- Hornby as Jack Sugden (2007)
- Born: Clive William Hornby 20 October 1944 Liverpool, England
- Died: 3 July 2008 (aged 63) Leeds, England
- Resting place: Rawdon Crematorium, West Yorkshire
- Education: London Academy of Music and Dramatic Art
- Occupation: Actor
- Years active: 1961–2008
- Known for: Role of Jack Sugden in Emmerdale (1980–2008)
- Spouse: Helen Weir ​ ​(m. 1984; div. 2000)​
- Children: 1

= Clive Hornby =

English actor and musician (1944–2008)

Clive William Hornby (20 October 1944 – 3 July 2008) was an English actor and musician, best known for his role as Jack Sugden in the ITV soap opera Emmerdale.
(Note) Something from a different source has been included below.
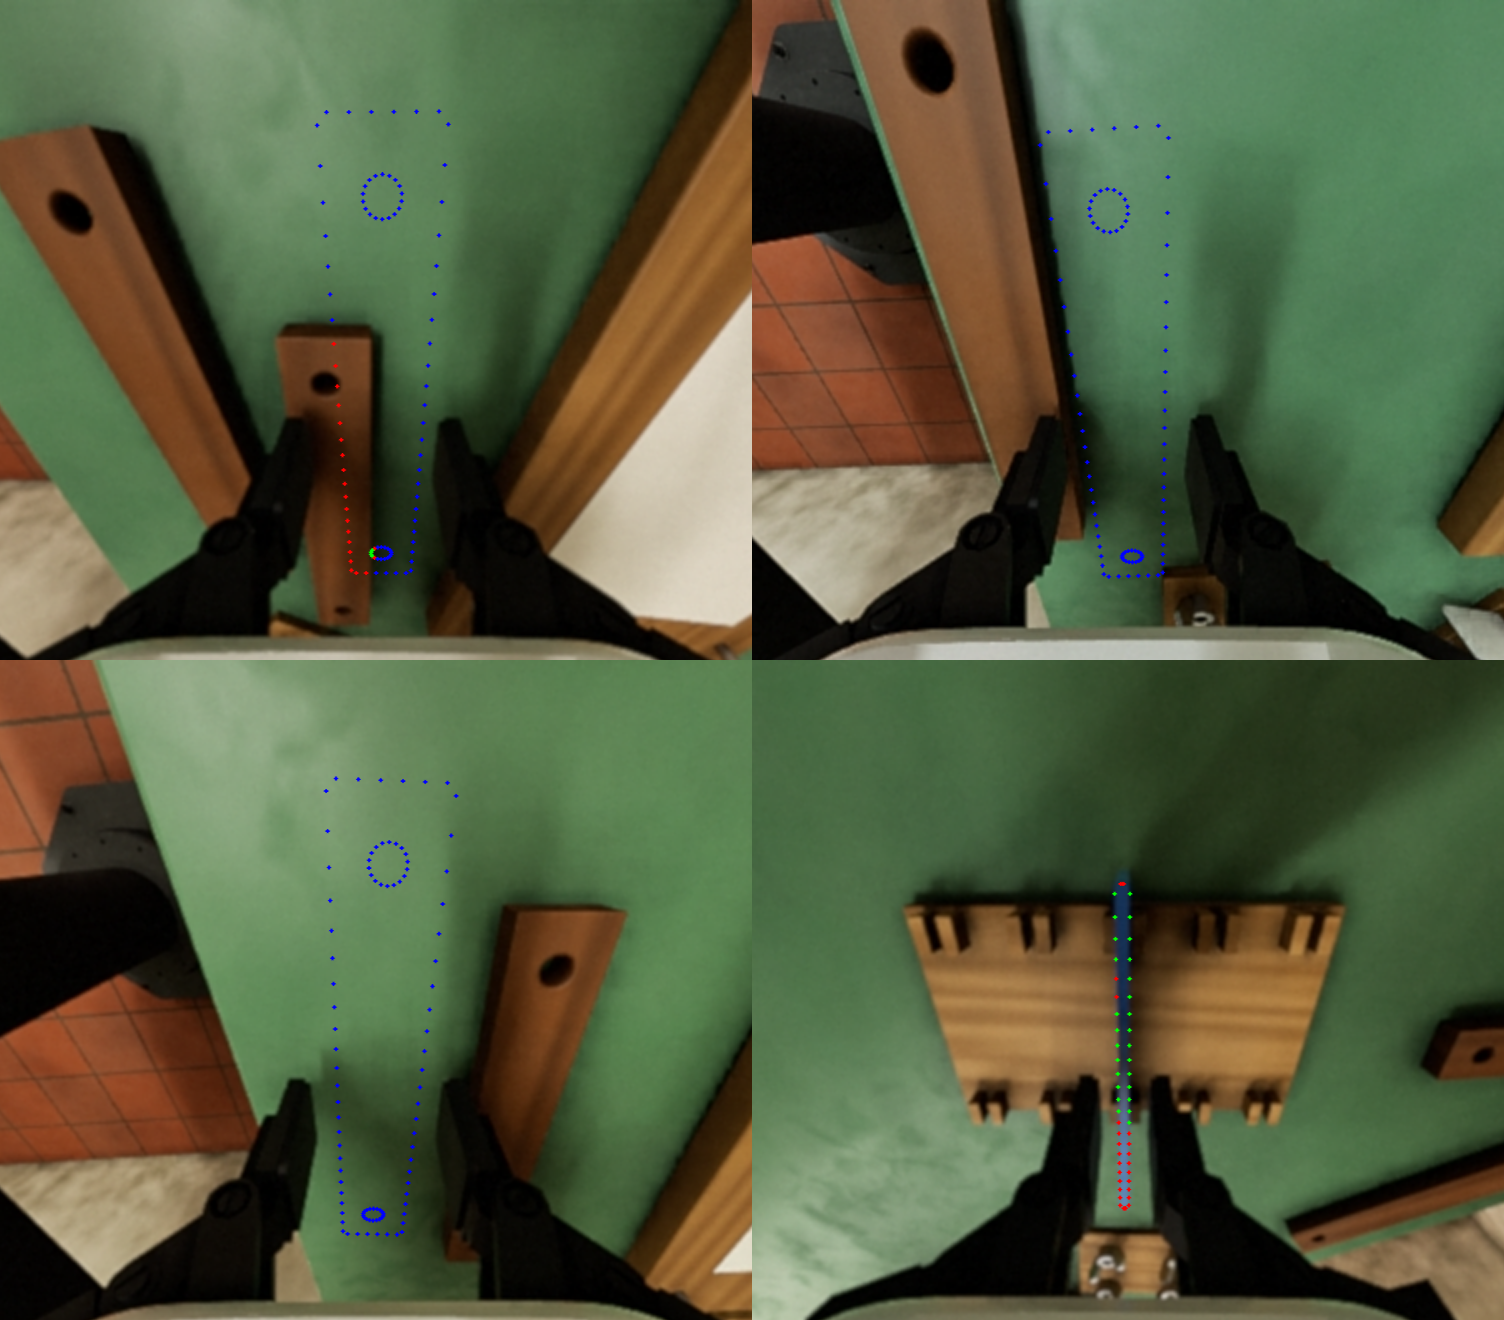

He first appeared in the programme (then named Emmerdale Farm) in 1980, and remained in the role for 28 years.

==Career==

===Television===
Hornby appeared in various television productions including the Royal Air Force National Service sitcom Get Some In!, Space: 1999 and Minder alongside George Cole.

===Music===
During the 1960s, Hornby was a drummer with The Dennisons.

==Personal life==
Hornby was married to Helen Weir, who played his on-screen wife Pat Sugden. They had a son, Thomas, before divorcing in 2000.

==Death==
Hornby died from cancer on 3 July 2008, aged 63. He had left the soap to battle an illness. His funeral took place on 15 July 2008 at Rawdon Crematorium in Leeds.

Hornby's character Jack Sugden was killed off in February 2009 and the character was given an on-screen funeral. Jack's dialogue from earlier episodes was used as memories for several of the characters. A vision of Jack appeared at the graveside at the end of the episode, which closed with the original Emmerdale Farm theme tune.